There is a fairly depressing prognosis for the NHS as it reaches the age of 60. The article notes that Gordon Brown lacks the enthusiasm for introducing the market forces of competition among health care providers. The article concludes:

It is hard for the public to feel confident about how Labour is handling the NHS when its staff are so dissatisfied. And one of their biggest gripes has been the threat of private health-care groups moving in on their territory. But there will be a long-term price to pay. For it is exactly that threat which has the potential to unleash real change in the NHS, as Mr Blair belatedly realised. His vision of turning the NHS into a publicly funded health-care market may have run into difficulties, but that reflected the resistance of the vested interests of its staff as well as ministerial incompetence. Under Mr Brown and his health secretary, Alan Johnson, genuine progress in transforming the NHS looks set to falter in 2008.

Sunday, November 25, 2007

Charities: time for an inspector to call?

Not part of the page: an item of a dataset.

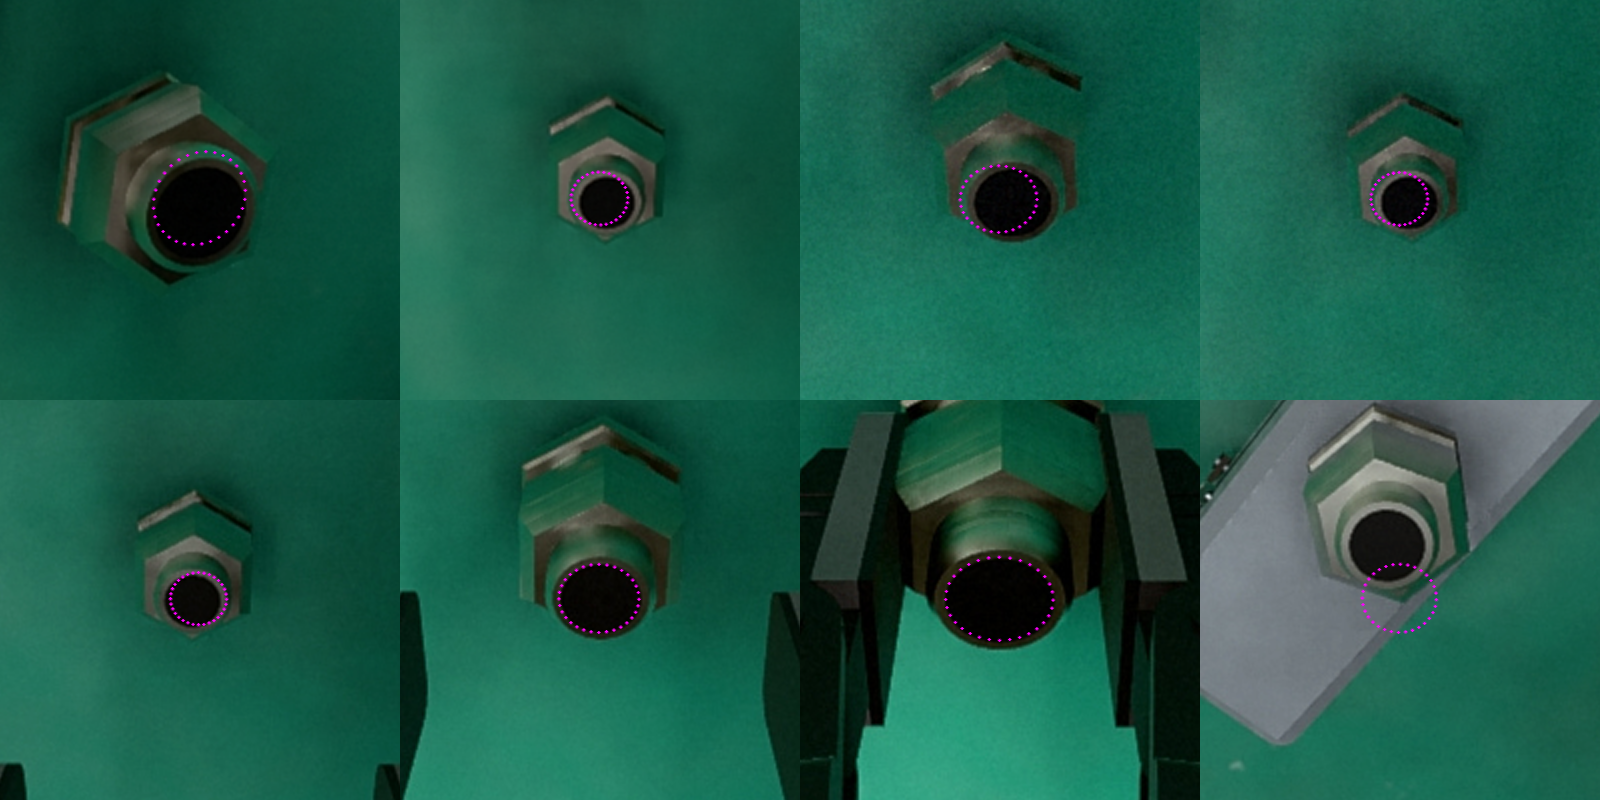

Last Wednesday’s Guardian carried a challenging article by Martin Brookes of New Philanthropy Capital. (A full version of the lecture is available too.) The article addressed what he sees as charities’ lack of accountability for the funds they receive:

This lack of scrutiny is not healthy, and is not fair to the taxpayer or donor either. A total of £1.3bn of subsidy on tax-efficient giving was provided to charities in the last financial year. This is money that could go into schools and hospitals. No one sits in judgment over the value for money provided by this. And private donors - that is you and I - give almost £9bn, the impact of which is not adequately recorded or monitored.

He could have added that increasingly third sector organisations are delivering public services rather than supplementing or critiquing them.

Martin Brookes believes that scrutiny would improve performance with better informed donors picking better charities and weak charities lose funding.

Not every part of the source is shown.